Я уже знал, что наши с треском провалились на вчерашних скачках. Над председателем смеялись, потому что вышло так, будто он натрепался понапрасну.
С кем мне было тяжело встречаться, так это с Арефой. Но я был от этого избавлен. Денисов-старший поехал куда-то повидаться со своими соплеменниками, разведать о сыне. «По своим каналам», как сказал Нассонов.
15
О моих подозрениях и улике, которая хранилась в сейфе, я Геннадию Петровичу не сказал. Рано еще. Я ведь отлично знал, что Чава курит самосад…
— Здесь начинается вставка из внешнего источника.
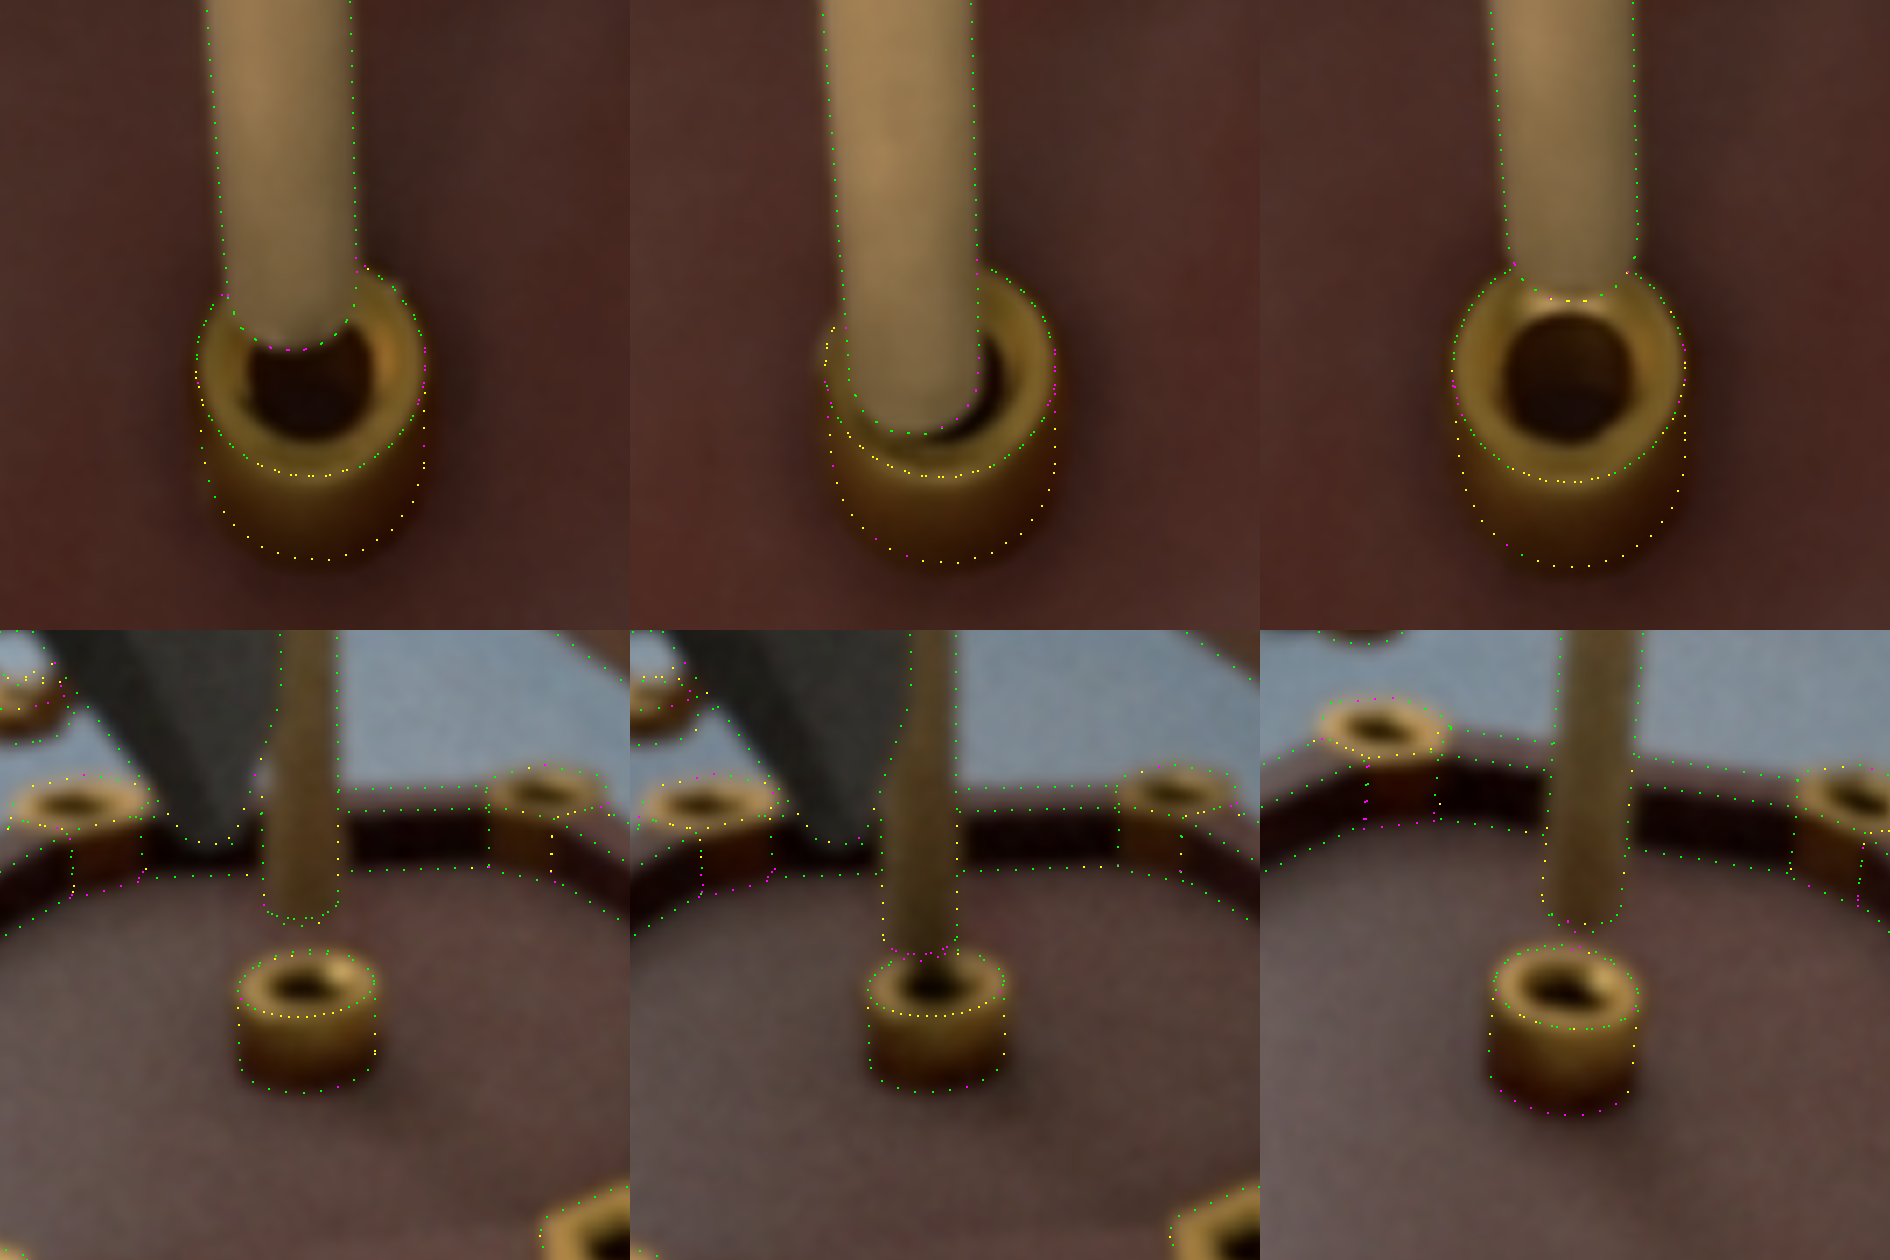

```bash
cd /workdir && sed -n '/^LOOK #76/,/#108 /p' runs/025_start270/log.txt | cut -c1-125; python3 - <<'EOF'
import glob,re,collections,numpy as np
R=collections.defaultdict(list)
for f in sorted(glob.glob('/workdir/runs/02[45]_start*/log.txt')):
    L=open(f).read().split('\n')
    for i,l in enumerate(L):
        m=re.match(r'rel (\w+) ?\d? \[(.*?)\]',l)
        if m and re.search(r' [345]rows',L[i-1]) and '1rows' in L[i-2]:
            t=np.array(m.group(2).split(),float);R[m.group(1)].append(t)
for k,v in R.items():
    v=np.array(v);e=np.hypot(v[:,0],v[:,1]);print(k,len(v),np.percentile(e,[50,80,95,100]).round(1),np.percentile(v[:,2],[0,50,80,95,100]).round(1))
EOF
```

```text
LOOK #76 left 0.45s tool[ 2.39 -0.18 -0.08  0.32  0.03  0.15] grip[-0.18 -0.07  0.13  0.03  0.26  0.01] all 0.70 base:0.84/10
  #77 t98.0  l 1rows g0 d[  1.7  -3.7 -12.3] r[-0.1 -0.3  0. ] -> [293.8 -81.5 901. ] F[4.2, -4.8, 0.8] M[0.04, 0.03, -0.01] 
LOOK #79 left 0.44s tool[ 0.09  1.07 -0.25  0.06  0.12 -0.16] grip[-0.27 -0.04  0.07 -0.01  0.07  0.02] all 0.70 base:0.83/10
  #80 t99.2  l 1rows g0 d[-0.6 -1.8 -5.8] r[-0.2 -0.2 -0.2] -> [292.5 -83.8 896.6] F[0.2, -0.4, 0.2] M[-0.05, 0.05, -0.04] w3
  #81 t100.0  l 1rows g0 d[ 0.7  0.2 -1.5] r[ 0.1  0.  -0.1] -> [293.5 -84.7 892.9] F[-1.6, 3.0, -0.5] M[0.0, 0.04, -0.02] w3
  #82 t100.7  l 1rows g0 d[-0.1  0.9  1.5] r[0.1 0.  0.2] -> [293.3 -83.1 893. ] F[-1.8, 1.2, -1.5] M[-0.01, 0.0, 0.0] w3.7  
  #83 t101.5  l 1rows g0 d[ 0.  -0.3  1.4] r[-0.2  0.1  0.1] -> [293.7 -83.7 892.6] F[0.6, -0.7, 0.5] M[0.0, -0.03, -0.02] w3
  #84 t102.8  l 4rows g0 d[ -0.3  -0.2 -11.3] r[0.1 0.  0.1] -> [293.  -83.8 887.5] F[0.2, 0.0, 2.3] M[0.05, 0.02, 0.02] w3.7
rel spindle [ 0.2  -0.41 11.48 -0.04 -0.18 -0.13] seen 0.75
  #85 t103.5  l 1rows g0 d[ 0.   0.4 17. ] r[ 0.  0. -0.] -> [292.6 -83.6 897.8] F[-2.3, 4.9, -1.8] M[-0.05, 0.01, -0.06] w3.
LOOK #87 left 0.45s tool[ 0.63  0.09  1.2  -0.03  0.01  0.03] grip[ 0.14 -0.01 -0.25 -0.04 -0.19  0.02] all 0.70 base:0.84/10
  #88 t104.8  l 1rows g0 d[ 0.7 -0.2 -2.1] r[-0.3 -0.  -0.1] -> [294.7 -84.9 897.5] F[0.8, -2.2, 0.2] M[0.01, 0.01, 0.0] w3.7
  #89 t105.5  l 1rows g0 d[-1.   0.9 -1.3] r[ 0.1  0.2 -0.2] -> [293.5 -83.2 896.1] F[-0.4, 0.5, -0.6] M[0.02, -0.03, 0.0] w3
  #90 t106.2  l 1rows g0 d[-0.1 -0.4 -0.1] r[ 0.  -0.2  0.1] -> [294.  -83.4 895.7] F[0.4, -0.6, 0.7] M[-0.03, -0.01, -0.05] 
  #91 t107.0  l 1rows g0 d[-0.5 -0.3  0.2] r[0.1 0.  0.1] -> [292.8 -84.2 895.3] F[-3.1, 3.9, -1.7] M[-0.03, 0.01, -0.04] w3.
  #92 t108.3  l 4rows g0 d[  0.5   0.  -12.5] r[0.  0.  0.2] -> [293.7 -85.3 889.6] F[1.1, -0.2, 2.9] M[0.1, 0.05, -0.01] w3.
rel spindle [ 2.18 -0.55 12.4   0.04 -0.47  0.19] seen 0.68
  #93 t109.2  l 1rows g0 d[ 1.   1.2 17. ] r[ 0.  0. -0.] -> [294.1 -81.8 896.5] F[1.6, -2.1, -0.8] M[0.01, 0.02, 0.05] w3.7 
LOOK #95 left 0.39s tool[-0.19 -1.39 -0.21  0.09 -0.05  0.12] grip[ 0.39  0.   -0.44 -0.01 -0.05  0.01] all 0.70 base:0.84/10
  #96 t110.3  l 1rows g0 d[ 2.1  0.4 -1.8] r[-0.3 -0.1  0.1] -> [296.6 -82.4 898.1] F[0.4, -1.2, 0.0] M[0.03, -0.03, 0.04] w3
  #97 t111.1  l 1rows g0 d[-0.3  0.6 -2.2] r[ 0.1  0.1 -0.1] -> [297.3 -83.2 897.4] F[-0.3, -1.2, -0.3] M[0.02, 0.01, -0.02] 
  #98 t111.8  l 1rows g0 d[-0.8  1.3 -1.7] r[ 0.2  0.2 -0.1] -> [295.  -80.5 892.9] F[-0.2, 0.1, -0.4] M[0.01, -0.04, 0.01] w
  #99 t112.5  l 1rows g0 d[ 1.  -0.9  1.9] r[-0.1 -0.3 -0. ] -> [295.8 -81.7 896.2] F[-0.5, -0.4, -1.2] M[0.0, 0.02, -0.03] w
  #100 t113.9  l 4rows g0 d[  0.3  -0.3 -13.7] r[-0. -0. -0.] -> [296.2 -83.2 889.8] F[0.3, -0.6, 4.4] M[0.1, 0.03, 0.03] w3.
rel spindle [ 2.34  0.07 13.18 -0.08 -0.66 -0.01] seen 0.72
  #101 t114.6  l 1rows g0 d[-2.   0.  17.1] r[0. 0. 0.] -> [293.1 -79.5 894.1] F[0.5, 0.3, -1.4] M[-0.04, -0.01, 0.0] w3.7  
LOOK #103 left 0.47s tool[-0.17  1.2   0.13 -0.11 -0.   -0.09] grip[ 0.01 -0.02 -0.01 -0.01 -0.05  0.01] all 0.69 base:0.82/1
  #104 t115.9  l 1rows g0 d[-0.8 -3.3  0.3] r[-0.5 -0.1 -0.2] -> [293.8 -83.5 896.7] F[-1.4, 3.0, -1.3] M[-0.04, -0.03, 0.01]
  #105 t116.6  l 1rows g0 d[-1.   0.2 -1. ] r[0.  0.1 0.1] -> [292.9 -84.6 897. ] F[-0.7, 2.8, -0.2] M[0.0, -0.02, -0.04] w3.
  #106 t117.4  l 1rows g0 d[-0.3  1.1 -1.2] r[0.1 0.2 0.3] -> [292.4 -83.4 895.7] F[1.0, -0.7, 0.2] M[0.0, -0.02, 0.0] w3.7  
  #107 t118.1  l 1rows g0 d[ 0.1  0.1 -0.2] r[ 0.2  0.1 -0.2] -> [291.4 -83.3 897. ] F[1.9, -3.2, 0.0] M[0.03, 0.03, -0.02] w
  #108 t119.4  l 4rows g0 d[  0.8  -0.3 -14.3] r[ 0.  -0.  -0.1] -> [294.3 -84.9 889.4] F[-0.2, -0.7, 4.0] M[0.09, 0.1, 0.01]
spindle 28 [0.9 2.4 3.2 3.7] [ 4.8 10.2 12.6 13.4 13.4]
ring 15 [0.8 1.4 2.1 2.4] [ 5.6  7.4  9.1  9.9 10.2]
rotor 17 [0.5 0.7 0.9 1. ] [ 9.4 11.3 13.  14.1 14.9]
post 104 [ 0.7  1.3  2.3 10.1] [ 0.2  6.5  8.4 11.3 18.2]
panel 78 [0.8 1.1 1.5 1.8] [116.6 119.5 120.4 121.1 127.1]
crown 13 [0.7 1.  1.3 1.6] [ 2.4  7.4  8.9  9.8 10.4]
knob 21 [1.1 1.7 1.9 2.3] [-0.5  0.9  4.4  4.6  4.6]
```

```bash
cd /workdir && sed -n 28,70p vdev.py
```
Лариса взяла отгул и на работу не выходила. Сидела дома. Ни с кем не хотела разговаривать. Понятное дело — крах отношений с любимым человеком. Во всей этой истории я намеревался проявить максимум тактичности, сдержанности и объективности. А дальше посмотрим.
Чава как в воду канул. Зара уже ходила к Ксении Филипповне. И была почему-то спокойна, даже усмехалась. Мне это показалось подозрительным. Уж не посвящена ли она в намерения сына? Но и с ней я не хотел говорить. Надо сначала порастрясти станичников. Уж наверняка кому-нибудь не спалось в душную субботнюю ночь. Обязательно найдется хоть один человек, вставший рано, до зари, по своим крестьянским заботам. Я хотел пойти поговорить с соседями бабы Насти, но ко мне заглянул Федя Колпаков, колхозный шофер.
— Наверное, у тебя на сберкнижке тысячи, коли ты столько времени не работал.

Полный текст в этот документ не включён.